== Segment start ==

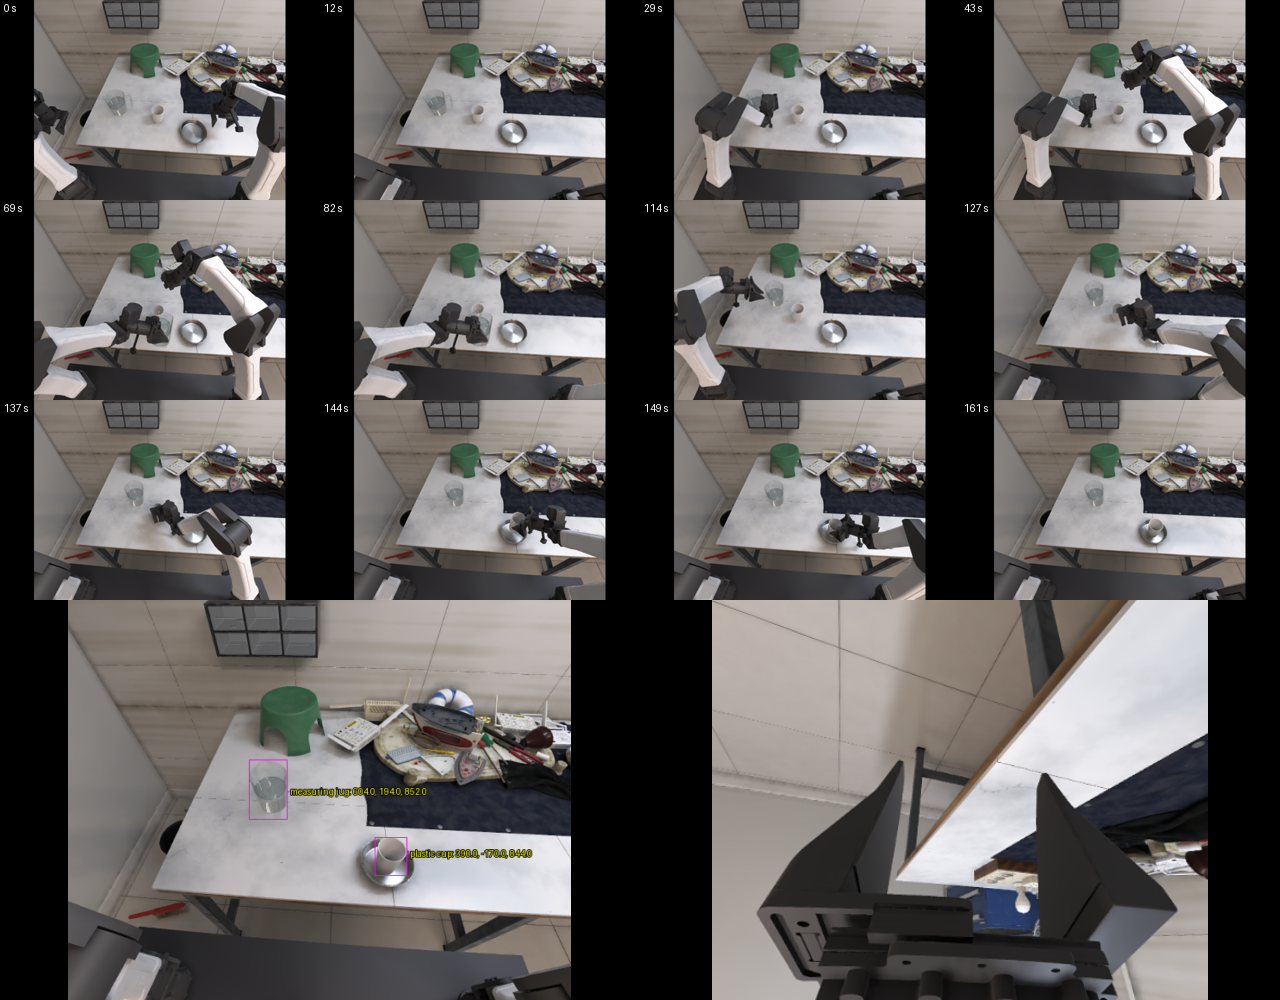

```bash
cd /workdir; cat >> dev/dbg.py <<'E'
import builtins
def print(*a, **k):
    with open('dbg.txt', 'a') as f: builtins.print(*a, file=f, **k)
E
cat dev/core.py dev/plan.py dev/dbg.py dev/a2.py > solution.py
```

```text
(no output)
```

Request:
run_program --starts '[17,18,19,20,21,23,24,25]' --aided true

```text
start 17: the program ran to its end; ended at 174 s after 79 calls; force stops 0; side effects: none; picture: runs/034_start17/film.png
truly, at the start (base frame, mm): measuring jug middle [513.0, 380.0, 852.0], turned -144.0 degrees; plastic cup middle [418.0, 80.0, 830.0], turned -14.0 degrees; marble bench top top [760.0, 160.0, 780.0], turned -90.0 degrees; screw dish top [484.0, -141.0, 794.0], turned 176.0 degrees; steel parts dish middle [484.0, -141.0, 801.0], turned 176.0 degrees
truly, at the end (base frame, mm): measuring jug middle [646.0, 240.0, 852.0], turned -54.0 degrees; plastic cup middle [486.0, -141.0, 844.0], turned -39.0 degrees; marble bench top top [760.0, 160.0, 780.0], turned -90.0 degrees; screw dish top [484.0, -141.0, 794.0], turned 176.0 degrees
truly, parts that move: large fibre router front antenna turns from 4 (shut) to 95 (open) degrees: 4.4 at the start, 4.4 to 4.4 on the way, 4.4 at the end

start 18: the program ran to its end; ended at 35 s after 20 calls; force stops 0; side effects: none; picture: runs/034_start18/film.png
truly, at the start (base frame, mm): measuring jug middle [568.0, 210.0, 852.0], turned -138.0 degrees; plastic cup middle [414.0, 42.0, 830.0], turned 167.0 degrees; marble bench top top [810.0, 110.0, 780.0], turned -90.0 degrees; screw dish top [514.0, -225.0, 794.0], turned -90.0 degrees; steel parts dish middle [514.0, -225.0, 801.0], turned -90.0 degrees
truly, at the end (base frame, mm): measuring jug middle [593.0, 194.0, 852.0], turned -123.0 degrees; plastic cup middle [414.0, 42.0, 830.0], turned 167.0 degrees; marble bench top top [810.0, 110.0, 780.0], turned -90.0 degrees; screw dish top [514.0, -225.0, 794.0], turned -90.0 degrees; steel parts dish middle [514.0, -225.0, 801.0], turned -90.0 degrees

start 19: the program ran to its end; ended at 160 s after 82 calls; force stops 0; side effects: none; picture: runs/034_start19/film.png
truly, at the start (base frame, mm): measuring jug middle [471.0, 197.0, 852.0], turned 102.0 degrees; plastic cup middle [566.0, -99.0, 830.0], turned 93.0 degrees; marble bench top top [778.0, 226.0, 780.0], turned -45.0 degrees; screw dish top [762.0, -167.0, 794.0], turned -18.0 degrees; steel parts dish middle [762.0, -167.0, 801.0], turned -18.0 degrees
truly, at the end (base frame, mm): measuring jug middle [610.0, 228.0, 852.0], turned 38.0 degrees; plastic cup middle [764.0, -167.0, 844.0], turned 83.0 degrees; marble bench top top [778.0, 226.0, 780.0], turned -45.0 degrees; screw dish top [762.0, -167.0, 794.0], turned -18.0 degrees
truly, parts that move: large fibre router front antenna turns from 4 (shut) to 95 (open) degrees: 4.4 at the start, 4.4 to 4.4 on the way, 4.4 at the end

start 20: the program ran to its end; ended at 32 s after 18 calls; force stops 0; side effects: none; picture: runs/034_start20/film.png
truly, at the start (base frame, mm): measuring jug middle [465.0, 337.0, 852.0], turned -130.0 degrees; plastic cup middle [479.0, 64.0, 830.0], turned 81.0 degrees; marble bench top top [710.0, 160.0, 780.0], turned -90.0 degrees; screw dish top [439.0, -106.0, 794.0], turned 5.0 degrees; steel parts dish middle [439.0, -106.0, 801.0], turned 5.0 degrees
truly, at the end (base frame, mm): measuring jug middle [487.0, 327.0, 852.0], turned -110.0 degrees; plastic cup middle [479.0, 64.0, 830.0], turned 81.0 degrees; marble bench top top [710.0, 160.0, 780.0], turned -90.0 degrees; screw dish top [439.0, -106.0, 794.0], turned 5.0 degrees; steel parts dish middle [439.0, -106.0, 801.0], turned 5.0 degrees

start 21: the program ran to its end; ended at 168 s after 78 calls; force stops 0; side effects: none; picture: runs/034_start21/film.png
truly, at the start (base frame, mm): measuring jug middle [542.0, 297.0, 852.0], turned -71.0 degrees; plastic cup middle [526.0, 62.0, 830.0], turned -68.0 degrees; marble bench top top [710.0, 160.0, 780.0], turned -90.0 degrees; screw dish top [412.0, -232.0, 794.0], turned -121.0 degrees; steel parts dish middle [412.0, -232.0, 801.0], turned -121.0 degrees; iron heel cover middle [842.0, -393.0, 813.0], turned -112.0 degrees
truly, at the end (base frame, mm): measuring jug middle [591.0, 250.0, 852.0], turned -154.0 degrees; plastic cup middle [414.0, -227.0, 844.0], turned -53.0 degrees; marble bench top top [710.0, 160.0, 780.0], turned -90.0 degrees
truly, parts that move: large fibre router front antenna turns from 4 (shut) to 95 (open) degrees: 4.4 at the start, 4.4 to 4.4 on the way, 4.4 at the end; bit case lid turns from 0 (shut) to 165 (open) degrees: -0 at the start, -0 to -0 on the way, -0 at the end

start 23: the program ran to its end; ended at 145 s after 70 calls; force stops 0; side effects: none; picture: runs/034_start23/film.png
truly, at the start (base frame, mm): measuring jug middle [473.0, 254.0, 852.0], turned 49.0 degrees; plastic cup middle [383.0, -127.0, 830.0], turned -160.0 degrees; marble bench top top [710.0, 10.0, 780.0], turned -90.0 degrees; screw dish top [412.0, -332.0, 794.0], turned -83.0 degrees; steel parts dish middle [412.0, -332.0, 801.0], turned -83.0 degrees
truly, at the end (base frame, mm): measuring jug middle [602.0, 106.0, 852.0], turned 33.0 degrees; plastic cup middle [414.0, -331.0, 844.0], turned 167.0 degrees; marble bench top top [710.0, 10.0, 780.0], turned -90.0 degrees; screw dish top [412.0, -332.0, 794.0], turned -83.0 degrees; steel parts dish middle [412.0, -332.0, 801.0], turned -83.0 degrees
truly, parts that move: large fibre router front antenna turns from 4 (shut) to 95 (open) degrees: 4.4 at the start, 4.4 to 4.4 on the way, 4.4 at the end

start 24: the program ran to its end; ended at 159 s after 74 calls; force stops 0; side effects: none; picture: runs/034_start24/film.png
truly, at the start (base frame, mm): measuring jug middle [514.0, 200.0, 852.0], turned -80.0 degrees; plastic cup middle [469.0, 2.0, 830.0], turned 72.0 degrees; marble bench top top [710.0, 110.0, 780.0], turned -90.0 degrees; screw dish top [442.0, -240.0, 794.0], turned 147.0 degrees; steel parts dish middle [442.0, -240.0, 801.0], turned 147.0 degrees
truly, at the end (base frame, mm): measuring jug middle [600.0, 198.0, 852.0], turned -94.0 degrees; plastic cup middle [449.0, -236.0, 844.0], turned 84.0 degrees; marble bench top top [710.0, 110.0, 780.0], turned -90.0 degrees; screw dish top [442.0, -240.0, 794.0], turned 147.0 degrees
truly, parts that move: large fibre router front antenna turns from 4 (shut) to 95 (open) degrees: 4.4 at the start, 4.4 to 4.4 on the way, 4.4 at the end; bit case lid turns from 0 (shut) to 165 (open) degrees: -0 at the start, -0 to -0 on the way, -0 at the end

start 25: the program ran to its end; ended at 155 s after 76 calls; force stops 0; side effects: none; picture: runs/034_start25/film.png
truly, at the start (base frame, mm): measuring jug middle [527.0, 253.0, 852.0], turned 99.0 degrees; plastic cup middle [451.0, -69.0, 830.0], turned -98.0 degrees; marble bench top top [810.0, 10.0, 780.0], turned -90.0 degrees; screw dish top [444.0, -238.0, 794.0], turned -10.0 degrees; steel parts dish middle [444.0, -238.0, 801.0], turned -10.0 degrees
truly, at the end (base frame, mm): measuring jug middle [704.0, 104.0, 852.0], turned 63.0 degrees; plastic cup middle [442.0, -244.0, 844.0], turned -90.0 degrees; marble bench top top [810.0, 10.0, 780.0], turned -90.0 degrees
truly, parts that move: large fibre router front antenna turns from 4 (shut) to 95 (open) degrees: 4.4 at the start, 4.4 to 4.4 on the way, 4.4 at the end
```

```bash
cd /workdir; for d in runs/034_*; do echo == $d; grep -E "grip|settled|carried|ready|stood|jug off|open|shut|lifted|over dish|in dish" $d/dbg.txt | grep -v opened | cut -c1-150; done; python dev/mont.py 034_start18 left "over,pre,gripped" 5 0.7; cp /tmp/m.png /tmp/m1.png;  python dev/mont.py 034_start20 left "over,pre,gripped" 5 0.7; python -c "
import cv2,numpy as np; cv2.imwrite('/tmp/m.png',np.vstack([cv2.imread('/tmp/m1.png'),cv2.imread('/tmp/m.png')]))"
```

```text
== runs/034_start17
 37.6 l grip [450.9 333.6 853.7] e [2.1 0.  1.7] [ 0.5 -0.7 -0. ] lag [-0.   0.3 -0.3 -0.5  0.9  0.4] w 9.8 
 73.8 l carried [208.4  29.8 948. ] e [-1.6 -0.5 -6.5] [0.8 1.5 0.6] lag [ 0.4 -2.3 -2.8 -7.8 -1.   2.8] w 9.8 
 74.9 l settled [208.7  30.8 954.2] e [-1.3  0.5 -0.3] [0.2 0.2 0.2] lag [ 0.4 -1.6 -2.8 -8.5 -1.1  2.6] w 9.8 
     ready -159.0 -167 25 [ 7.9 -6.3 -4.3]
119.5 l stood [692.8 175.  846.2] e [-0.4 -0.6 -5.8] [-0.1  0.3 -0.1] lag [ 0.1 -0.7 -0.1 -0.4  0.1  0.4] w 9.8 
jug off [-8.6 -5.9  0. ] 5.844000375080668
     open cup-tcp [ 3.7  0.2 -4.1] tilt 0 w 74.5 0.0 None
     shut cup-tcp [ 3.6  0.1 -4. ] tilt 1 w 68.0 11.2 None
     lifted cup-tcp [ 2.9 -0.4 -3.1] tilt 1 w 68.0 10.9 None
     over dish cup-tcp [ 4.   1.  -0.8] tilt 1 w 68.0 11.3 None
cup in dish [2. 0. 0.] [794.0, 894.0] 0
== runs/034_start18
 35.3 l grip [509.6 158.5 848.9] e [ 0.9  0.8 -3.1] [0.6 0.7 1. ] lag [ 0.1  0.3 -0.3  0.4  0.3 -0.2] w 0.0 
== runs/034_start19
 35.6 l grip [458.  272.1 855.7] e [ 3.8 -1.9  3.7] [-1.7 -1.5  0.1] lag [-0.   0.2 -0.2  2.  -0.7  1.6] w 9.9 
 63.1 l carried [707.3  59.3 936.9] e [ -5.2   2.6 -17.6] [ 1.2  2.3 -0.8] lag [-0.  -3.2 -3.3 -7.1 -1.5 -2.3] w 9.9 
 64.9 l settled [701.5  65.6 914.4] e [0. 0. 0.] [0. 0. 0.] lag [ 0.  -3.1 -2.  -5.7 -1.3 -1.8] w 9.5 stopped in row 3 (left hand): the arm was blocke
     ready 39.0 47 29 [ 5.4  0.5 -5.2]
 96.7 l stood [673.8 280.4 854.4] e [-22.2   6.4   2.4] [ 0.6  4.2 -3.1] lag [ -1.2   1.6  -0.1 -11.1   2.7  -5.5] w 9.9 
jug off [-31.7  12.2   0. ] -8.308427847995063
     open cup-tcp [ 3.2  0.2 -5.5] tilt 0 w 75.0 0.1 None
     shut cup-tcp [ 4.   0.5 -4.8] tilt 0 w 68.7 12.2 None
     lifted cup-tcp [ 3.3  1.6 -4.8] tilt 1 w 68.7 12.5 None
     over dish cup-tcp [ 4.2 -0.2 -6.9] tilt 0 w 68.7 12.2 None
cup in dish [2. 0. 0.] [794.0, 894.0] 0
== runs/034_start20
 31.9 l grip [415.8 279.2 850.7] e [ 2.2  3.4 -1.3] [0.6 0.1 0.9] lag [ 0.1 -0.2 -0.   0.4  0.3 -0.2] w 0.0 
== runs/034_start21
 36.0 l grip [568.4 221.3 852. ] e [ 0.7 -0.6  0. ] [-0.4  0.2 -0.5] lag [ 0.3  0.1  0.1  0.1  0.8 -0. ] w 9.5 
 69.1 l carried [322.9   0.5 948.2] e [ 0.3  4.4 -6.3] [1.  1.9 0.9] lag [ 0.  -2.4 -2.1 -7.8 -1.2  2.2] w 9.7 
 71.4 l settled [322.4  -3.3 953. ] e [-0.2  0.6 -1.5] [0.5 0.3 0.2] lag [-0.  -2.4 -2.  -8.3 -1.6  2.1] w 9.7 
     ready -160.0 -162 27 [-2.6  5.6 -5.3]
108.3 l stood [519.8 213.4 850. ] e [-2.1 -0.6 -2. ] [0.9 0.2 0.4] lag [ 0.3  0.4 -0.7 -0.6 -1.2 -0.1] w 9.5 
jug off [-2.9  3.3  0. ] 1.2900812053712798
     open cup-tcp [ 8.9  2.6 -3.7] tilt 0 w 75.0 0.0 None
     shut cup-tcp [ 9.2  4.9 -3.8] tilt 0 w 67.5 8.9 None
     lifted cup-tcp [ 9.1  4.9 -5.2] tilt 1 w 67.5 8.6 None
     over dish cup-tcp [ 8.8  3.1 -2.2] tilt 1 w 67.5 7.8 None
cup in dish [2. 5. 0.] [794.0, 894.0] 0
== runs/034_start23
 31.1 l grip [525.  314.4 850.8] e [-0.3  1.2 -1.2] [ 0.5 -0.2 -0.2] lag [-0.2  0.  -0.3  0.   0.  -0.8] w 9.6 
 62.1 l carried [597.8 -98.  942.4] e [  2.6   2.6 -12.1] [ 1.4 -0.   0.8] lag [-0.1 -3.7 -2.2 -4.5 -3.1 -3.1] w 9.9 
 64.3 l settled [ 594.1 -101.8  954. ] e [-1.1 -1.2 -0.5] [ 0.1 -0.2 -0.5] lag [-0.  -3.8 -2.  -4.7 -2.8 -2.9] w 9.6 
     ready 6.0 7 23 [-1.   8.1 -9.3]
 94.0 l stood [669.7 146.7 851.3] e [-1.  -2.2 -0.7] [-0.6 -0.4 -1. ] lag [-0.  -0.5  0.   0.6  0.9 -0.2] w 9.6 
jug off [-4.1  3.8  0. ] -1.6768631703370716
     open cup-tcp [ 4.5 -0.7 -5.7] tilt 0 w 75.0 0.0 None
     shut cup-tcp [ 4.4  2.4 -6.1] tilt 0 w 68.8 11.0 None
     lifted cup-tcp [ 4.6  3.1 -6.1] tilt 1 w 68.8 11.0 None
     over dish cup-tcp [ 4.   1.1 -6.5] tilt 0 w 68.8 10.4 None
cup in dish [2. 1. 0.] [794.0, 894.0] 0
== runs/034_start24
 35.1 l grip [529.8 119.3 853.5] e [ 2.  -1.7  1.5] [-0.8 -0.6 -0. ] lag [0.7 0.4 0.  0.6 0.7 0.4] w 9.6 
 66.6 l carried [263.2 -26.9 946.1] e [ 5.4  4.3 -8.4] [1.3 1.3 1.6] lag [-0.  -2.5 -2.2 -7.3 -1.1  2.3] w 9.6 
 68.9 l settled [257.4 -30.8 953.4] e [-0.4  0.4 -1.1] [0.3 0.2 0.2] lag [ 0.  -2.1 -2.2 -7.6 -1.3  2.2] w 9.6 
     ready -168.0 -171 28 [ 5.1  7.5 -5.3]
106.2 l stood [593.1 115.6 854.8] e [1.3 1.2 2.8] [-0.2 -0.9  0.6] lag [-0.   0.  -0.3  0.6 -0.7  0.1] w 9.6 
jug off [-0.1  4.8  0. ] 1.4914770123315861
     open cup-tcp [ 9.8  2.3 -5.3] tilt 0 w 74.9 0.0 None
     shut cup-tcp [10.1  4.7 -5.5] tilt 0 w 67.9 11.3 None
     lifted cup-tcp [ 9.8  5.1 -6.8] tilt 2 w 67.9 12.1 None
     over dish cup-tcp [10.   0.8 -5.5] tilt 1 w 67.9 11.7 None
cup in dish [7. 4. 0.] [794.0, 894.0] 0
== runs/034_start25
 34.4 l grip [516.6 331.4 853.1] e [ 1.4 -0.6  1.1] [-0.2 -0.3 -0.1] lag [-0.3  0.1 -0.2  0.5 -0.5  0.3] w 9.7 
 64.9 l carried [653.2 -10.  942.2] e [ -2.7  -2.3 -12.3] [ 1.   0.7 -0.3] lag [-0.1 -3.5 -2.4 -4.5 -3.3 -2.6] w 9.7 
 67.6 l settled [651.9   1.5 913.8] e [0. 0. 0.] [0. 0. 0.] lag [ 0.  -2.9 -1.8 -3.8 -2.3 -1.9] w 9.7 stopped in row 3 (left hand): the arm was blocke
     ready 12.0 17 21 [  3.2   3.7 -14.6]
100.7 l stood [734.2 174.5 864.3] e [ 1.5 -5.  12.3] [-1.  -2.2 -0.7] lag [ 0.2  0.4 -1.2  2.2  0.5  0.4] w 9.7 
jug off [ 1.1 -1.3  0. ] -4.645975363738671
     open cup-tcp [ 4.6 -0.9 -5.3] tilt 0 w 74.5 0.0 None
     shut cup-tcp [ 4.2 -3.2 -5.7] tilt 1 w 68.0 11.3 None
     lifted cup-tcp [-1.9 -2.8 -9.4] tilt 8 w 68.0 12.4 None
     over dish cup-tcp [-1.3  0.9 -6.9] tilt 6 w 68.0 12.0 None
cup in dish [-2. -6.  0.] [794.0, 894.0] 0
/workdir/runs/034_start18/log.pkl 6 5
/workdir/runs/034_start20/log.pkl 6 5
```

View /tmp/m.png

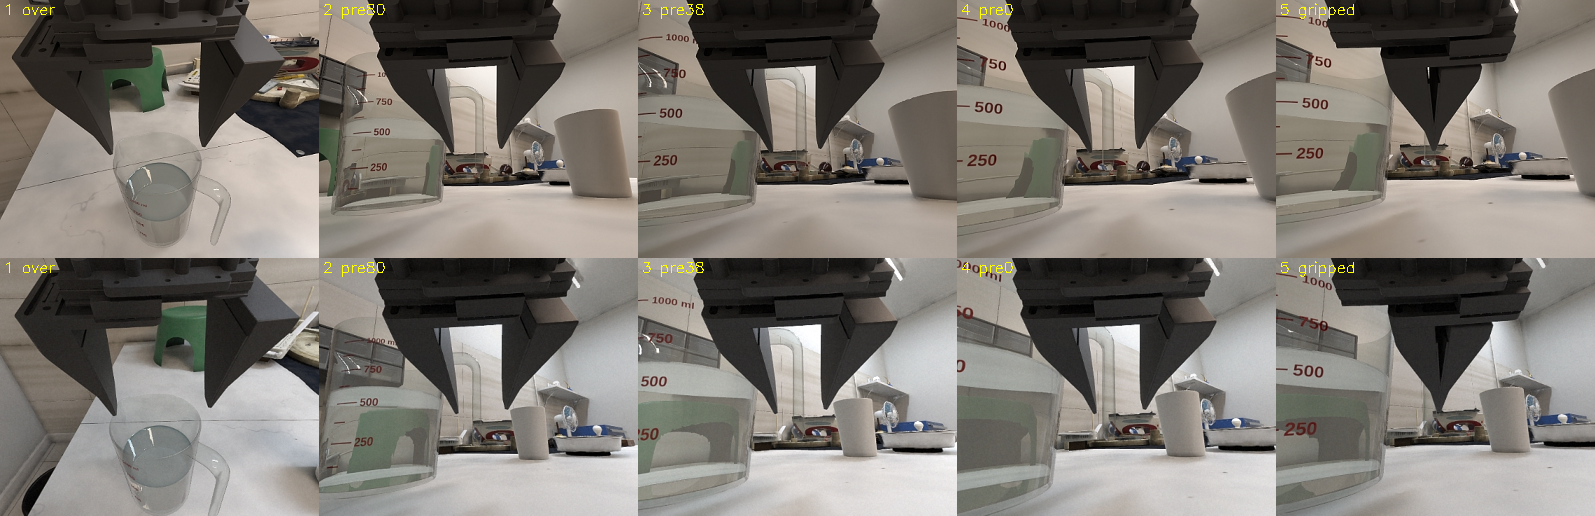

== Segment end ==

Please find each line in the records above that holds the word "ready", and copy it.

cd /workdir; for d in runs/034_*; do echo == $d; grep -E "grip|settled|carried|ready|stood|jug off|open|shut|lifted|over dish|in dish" $d/dbg.txt | grep -v opened | cut -c1-150; done; python dev/mont.py 034_start18 left "over,pre,gripped" 5 0.7; cp /tmp/m.png /tmp/m1.png;  python dev/mont.py 034_start20 left "over,pre,gripped" 5 0.7; python -c "
     ready -159.0 -167 25 [ 7.9 -6.3 -4.3]
     ready 39.0 47 29 [ 5.4  0.5 -5.2]
     ready -160.0 -162 27 [-2.6  5.6 -5.3]
     ready 6.0 7 23 [-1.   8.1 -9.3]
     ready -168.0 -171 28 [ 5.1  7.5 -5.3]
     ready 12.0 17 21 [  3.2   3.7 -14.6]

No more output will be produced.